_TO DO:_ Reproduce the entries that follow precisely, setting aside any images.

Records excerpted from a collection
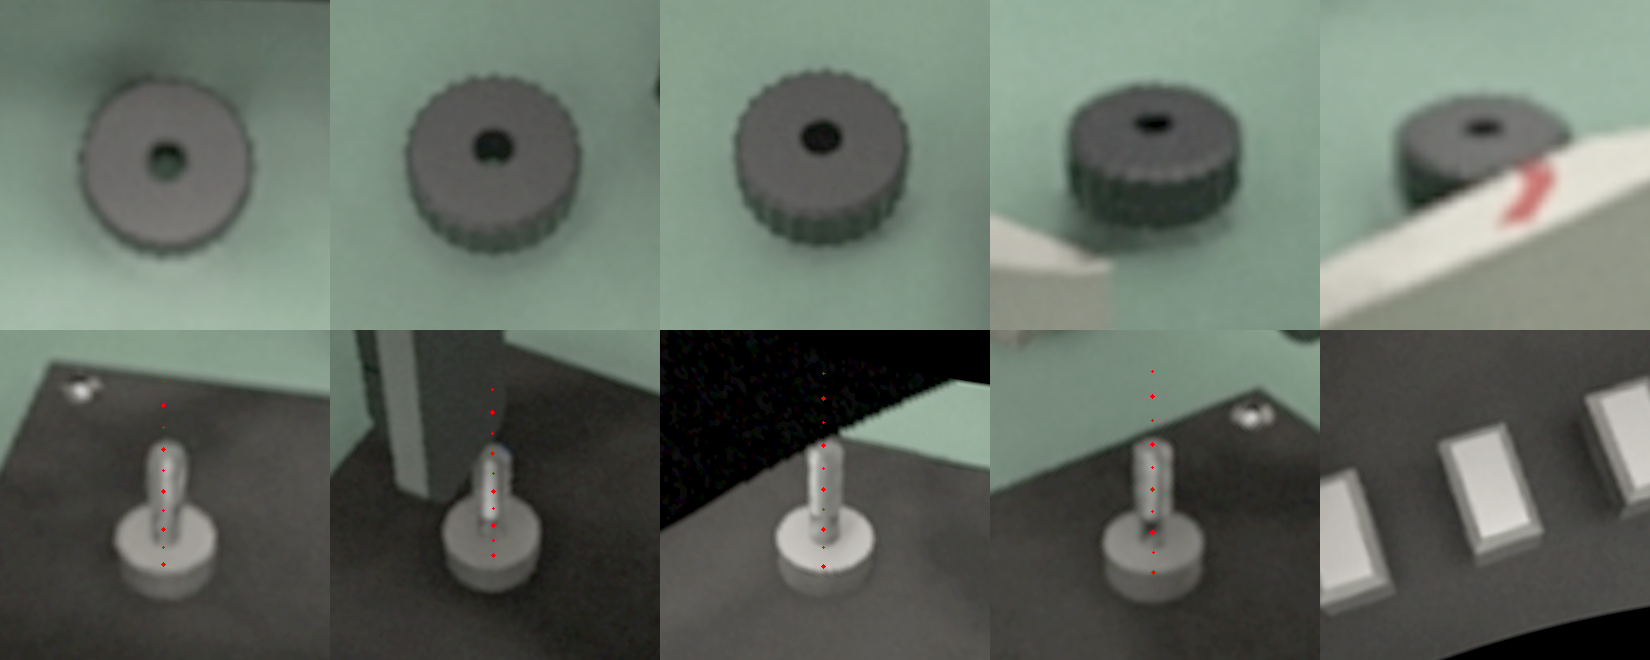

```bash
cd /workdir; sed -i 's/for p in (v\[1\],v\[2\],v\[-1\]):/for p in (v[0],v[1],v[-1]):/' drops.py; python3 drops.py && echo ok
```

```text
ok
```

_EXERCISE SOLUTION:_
```bash
cd /workdir; sed -i 's/for p in (v\[1\],v\[2\],v\[-1\]):/for p in (v[0],v[1],v[-1]):/' drops.py; python3 drops.py && echo ok
```

```text
ok
```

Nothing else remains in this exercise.